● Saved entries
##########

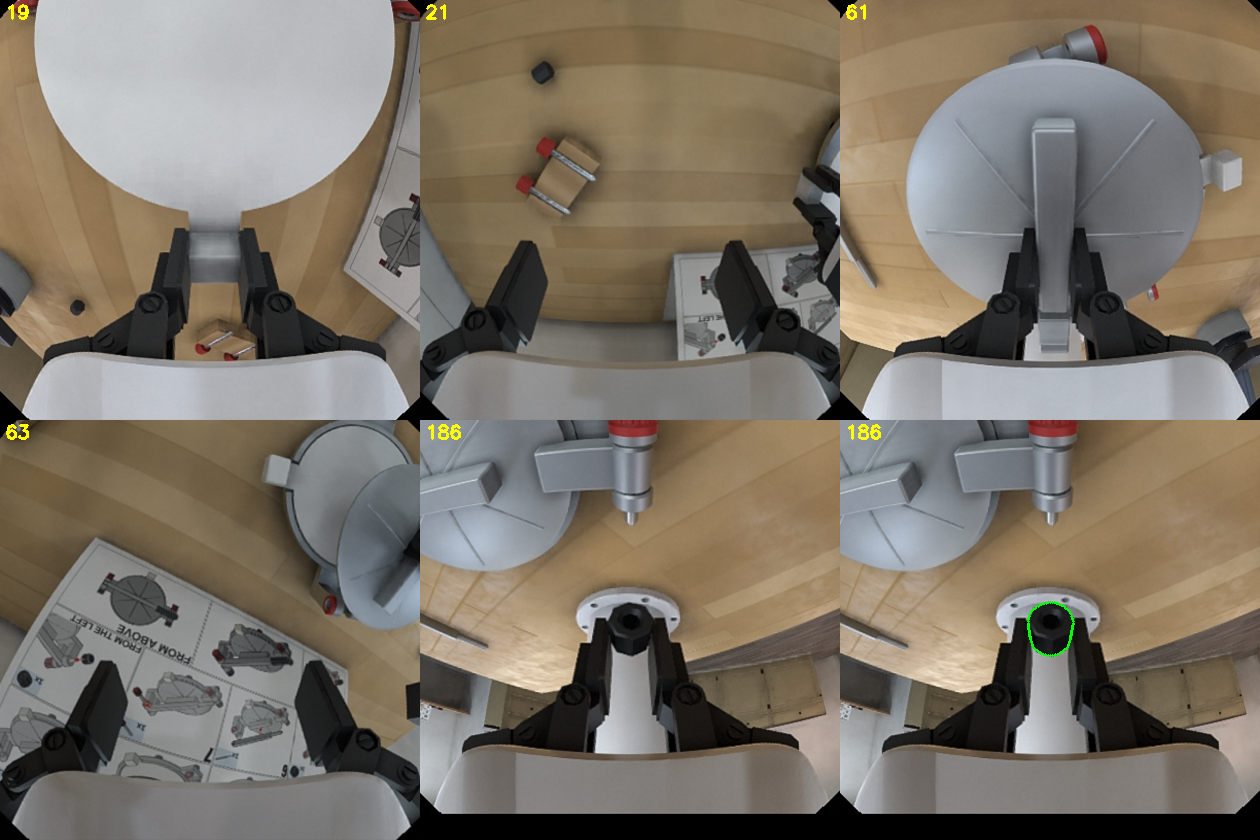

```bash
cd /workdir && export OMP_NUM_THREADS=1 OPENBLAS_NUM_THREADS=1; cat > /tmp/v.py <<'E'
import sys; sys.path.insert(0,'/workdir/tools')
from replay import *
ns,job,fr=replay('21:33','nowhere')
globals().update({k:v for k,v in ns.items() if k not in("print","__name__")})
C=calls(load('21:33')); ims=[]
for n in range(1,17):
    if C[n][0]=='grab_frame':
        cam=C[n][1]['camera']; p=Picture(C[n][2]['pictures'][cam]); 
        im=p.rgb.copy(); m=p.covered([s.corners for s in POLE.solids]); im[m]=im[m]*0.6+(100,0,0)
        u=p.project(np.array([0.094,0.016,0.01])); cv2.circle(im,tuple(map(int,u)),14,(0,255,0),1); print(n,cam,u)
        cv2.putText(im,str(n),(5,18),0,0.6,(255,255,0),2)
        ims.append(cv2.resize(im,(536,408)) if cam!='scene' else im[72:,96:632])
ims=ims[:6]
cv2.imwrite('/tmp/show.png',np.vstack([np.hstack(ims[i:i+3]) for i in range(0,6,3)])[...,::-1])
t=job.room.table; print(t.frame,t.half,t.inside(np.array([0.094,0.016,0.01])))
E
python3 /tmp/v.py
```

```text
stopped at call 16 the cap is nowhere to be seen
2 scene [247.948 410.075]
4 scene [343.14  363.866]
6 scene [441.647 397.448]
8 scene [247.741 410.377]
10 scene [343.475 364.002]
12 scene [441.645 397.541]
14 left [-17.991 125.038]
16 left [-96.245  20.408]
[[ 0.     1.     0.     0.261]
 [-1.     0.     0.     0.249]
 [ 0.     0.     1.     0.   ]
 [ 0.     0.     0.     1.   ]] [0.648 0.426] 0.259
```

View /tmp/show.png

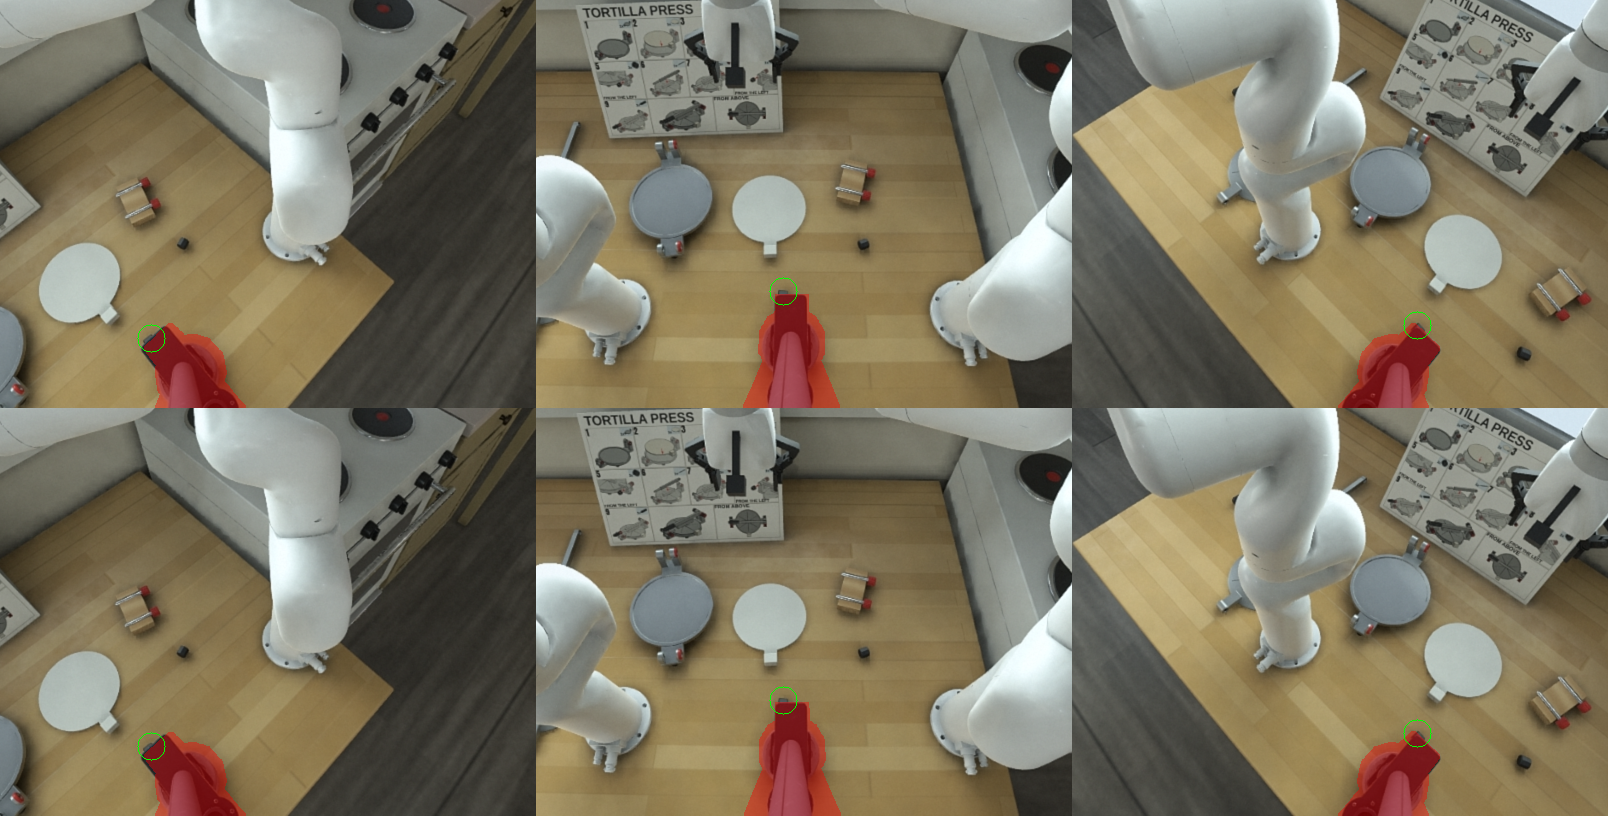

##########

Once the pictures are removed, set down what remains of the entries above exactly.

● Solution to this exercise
```bash
cd /workdir && export OMP_NUM_THREADS=1 OPENBLAS_NUM_THREADS=1; cat > /tmp/v.py <<'E'
import sys; sys.path.insert(0,'/workdir/tools')
from replay import *
ns,job,fr=replay('21:33','nowhere')
globals().update({k:v for k,v in ns.items() if k not in("print","__name__")})
C=calls(load('21:33')); ims=[]
for n in range(1,17):
    if C[n][0]=='grab_frame':
        cam=C[n][1]['camera']; p=Picture(C[n][2]['pictures'][cam]); 
        im=p.rgb.copy(); m=p.covered([s.corners for s in POLE.solids]); im[m]=im[m]*0.6+(100,0,0)
        u=p.project(np.array([0.094,0.016,0.01])); cv2.circle(im,tuple(map(int,u)),14,(0,255,0),1); print(n,cam,u)
        cv2.putText(im,str(n),(5,18),0,0.6,(255,255,0),2)
        ims.append(cv2.resize(im,(536,408)) if cam!='scene' else im[72:,96:632])
ims=ims[:6]
cv2.imwrite('/tmp/show.png',np.vstack([np.hstack(ims[i:i+3]) for i in range(0,6,3)])[...,::-1])
t=job.room.table; print(t.frame,t.half,t.inside(np.array([0.094,0.016,0.01])))
E
python3 /tmp/v.py
```

```text
stopped at call 16 the cap is nowhere to be seen
2 scene [247.948 410.075]
4 scene [343.14  363.866]
6 scene [441.647 397.448]
8 scene [247.741 410.377]
10 scene [343.475 364.002]
12 scene [441.645 397.541]
14 left [-17.991 125.038]
16 left [-96.245  20.408]
[[ 0.     1.     0.     0.261]
 [-1.     0.     0.     0.249]
 [ 0.     0.     1.     0.   ]
 [ 0.     0.     0.     1.   ]] [0.648 0.426] 0.259
```

View /tmp/show.png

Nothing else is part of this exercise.